Tuesday, December 23, 2008

Bosque del Apache - part 1

There are many workshops offered at Bosque del Apache during the Festival of the Cranes. Our first workshop we signed up for was about prairie dogs. We were told that there are five known species found from southern Canada to northern Mexico. Out of these species we were told that one is threatened, one endangered, and the other 3 species have suffered a 95% decline in the last century. Most of the decline has to do with loss of habitat. Prairie dogs are considered "colonial squirrels" and the black-tailed prairie dog can be found in southern New Mexico as well as other Rocky Mountain states, plus Nebraska and Texas. You can learn more about these cute mammals here, here, and here. During this past summer the black-tailed prairie dog was re-introduced at the refuge in two locations. One of the locations is just off the highway near the tour loop entrance, where there is a pull-off so visitors can watch them. You may want to click on the photos below to get a larger image of these cute little animals. Even though I had a zoom lens at 300mm, it was still difficult to get a decent picture of them. As you can see, they blend in beautifully with their environment.

Our second workshop for the day was about a New Mexico Important Bird Area - a wetland in the Desert. I never would have thought that there actually is a wetland existing on Holloman Air Force Base (HAFB), and open to the public. The base constructed the wetlands several years ago and it was declared an IBA in 2002 by the National Audubon Society's New Mexico chapter. HAFB has two large bodies of water attracting many unlikely migrants during spring and fall, and it even provides wintering grounds, too. Here is a checklist of the birds for that area. I'm hoping that one of these times when we return to the Bosque refuge we will take the time and drive over to the air force base and check out the wetlands.

Following the presentation we were treated to meeting a few educational birds. I cannot remember the name of the group who provided the birds, but it is a New Mexico rehabilitation center. The first two photos are an albino black-crowned night heron. The rehab center thought that this bird was showing signs that it could be released back into the wild, but upon further observation they realized that the bird probably would not survive.

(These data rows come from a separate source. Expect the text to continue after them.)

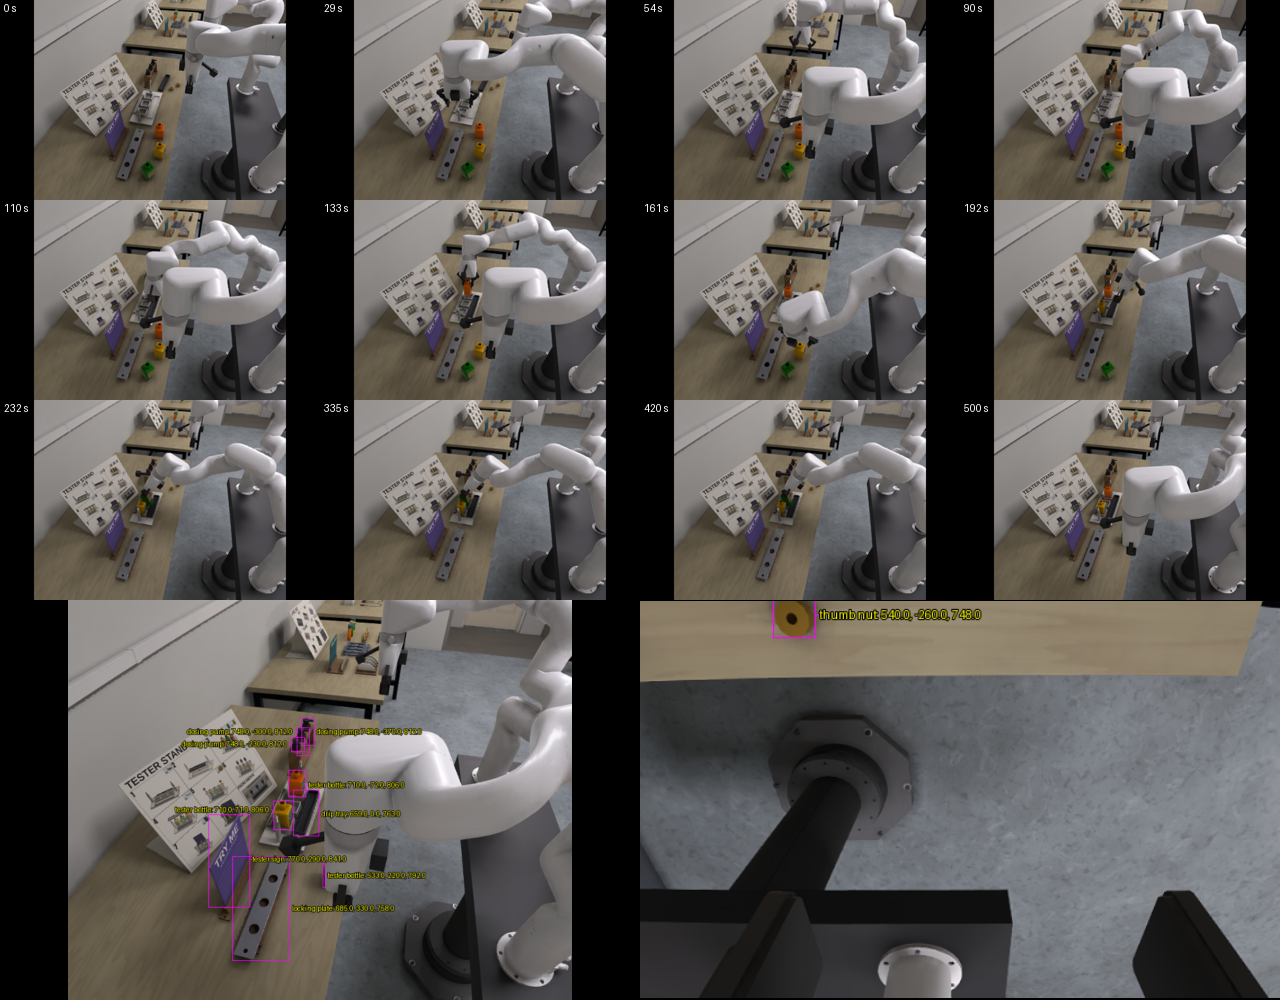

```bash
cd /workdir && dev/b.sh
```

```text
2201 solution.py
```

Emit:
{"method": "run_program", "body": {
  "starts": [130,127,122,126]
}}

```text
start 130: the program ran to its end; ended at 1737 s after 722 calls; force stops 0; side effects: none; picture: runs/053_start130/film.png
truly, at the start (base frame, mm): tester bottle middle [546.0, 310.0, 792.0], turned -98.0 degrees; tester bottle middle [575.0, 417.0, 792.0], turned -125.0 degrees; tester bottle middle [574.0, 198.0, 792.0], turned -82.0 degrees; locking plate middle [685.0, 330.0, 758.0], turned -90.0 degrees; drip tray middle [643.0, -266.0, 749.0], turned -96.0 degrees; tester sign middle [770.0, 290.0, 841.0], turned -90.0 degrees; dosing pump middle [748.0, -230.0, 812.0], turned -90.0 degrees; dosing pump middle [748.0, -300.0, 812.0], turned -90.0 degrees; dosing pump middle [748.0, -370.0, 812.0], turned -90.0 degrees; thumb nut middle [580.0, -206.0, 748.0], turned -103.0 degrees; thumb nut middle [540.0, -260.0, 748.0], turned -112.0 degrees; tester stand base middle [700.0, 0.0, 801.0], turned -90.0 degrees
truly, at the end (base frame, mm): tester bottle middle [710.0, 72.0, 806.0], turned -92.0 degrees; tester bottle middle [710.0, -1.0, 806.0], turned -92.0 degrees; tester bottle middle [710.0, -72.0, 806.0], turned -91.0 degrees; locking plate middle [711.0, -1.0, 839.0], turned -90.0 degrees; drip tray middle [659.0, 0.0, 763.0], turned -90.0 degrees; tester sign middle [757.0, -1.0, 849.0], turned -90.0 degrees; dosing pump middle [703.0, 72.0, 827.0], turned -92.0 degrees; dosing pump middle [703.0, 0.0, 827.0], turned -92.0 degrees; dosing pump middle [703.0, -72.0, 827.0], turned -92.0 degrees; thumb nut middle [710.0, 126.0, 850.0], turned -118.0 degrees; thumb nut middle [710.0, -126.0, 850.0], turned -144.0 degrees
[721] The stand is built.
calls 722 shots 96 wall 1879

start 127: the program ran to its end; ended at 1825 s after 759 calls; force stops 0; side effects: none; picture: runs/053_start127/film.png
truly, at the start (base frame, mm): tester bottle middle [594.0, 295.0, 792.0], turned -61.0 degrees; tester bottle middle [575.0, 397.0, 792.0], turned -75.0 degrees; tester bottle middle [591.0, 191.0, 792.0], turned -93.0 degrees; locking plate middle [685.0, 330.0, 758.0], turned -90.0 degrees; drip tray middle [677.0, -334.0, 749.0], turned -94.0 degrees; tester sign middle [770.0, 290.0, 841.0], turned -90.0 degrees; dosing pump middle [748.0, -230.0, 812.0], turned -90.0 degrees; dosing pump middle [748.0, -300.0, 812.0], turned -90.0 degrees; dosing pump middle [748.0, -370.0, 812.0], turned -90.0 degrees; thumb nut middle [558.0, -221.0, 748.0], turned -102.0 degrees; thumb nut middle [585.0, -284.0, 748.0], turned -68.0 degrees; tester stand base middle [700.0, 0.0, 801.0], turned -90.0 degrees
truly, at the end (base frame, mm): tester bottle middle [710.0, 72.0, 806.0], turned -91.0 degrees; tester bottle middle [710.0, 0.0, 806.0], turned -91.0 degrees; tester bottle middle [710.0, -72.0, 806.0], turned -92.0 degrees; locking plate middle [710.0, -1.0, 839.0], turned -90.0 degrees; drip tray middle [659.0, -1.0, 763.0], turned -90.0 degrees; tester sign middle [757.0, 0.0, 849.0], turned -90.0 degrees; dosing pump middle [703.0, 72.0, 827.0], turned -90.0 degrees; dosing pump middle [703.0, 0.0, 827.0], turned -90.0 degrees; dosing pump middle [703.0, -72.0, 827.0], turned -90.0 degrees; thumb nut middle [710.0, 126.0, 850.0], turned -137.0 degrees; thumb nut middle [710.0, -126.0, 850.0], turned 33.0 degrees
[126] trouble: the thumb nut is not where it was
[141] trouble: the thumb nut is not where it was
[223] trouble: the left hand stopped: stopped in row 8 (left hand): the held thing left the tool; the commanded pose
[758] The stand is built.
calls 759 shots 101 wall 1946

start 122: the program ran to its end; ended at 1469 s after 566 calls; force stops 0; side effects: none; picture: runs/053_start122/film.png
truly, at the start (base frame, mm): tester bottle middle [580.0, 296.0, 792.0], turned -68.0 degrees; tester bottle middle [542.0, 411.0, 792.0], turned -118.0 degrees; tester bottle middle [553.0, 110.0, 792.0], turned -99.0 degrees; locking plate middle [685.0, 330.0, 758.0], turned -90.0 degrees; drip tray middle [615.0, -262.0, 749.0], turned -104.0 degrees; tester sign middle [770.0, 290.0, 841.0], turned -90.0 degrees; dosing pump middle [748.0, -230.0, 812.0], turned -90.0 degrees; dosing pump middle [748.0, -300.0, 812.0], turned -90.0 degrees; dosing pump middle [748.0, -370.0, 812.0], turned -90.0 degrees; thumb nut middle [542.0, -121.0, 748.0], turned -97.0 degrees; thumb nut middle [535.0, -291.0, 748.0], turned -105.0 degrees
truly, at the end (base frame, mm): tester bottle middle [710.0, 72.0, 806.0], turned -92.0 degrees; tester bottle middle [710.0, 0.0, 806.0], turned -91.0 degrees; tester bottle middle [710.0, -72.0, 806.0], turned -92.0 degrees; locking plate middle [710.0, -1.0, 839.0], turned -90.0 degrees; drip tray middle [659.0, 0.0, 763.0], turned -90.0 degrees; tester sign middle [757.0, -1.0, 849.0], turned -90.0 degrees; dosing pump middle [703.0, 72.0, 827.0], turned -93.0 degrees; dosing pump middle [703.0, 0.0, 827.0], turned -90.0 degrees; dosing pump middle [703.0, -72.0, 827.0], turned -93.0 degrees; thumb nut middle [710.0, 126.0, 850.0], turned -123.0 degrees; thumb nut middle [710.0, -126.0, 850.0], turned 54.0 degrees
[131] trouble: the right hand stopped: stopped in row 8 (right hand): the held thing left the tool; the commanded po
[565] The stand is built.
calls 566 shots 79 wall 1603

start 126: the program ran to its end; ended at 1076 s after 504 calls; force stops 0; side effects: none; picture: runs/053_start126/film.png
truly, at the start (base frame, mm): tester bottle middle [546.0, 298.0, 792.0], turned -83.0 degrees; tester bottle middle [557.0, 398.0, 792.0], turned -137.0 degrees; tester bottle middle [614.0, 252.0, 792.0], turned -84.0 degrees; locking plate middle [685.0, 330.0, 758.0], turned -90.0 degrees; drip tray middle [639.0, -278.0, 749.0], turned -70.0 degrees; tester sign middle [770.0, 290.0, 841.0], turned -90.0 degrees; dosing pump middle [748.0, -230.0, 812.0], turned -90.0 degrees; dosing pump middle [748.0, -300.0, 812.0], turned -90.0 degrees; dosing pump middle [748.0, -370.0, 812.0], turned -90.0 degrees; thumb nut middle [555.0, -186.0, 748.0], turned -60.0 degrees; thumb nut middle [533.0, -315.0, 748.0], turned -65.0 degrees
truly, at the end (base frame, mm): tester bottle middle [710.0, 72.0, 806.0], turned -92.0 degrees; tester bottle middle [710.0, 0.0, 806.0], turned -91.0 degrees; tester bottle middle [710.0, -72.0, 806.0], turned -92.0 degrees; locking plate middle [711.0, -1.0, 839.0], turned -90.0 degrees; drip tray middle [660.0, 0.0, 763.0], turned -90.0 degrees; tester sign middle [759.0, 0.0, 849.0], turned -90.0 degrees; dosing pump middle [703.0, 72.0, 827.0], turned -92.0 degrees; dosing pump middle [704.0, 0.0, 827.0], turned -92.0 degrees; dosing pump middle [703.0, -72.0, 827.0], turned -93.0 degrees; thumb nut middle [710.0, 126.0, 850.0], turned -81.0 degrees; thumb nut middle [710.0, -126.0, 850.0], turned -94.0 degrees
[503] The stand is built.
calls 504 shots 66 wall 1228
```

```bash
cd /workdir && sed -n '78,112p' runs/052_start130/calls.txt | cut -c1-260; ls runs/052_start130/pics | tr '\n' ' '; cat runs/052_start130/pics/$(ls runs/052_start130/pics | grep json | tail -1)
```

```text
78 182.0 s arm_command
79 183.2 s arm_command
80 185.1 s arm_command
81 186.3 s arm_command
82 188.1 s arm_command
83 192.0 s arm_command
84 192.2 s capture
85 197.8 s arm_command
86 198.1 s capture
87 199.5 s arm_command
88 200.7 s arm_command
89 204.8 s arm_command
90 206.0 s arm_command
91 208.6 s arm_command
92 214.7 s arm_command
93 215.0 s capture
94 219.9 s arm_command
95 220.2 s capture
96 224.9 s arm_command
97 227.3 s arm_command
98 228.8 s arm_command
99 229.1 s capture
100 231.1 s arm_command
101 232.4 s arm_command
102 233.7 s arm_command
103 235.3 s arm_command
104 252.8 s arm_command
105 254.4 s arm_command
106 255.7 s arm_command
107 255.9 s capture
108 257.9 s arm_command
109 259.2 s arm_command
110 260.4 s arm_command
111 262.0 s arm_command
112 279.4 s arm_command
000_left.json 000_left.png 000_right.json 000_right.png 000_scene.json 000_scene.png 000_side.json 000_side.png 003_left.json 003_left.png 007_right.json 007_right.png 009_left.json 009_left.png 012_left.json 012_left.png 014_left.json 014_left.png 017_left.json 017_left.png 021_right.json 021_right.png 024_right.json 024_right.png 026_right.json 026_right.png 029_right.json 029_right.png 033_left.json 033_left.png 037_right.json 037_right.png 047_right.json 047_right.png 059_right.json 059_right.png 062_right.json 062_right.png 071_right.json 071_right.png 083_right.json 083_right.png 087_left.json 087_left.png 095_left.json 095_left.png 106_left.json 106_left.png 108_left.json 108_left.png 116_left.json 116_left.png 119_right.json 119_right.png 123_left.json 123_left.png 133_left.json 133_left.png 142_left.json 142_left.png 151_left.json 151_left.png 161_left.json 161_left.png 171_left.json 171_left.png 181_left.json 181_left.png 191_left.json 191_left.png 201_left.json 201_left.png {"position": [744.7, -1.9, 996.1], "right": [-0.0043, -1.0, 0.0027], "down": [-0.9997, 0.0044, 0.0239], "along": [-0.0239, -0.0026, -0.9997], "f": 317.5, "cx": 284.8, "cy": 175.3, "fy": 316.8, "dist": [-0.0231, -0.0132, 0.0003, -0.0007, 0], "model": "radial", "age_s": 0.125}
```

This is a western screech owl. I didn't realize how small this birds are. It was only about 8 inches tall. I love those beautiful big yellow eyes. Don't you?

And here is another 8-inch bird - a burrowing owl. This owl lost its left eye, so hunting would be a problem for it.


Anonymous said...

Looks like a fun day. I love these opportunities to see the critters up close.

I like the new look on the blog, too.

Linda in Erie said...

What a great experience! Seeing those birds up close like that would be really interesting. I love that little owl! We were at a zoo (I can't remember which one) during our travels and one had this great prairie-dog city. We spent a long time just watching the prairie dogs interact. They are really cute.

Lynne said...

It sounds like a day I would love too. You new blog decor is beautiful!

Merry Christmas Mary!

Red said...

I wouldn't have expected a wetland open to the public on the base either.

Merry Christmas Mom!

Zhakee said...

I always find albino animals to be interesting creatures. I wonder if most albinos really are easy prey, or if the gene is just too recessive for many such creatures to be born.

Mel said...

Hola Mary,
Love the new template!!
¡¡¡Feliz Navidad!!!
Merry Christmas!!!
Hugs from Peru,

Mary C said...

Hi Wren. I like seeing the birds up close and personal, too. And I really love it when we are allowed to take pictures. Glad you like the new design. My daughter, Red, is my graphic designer.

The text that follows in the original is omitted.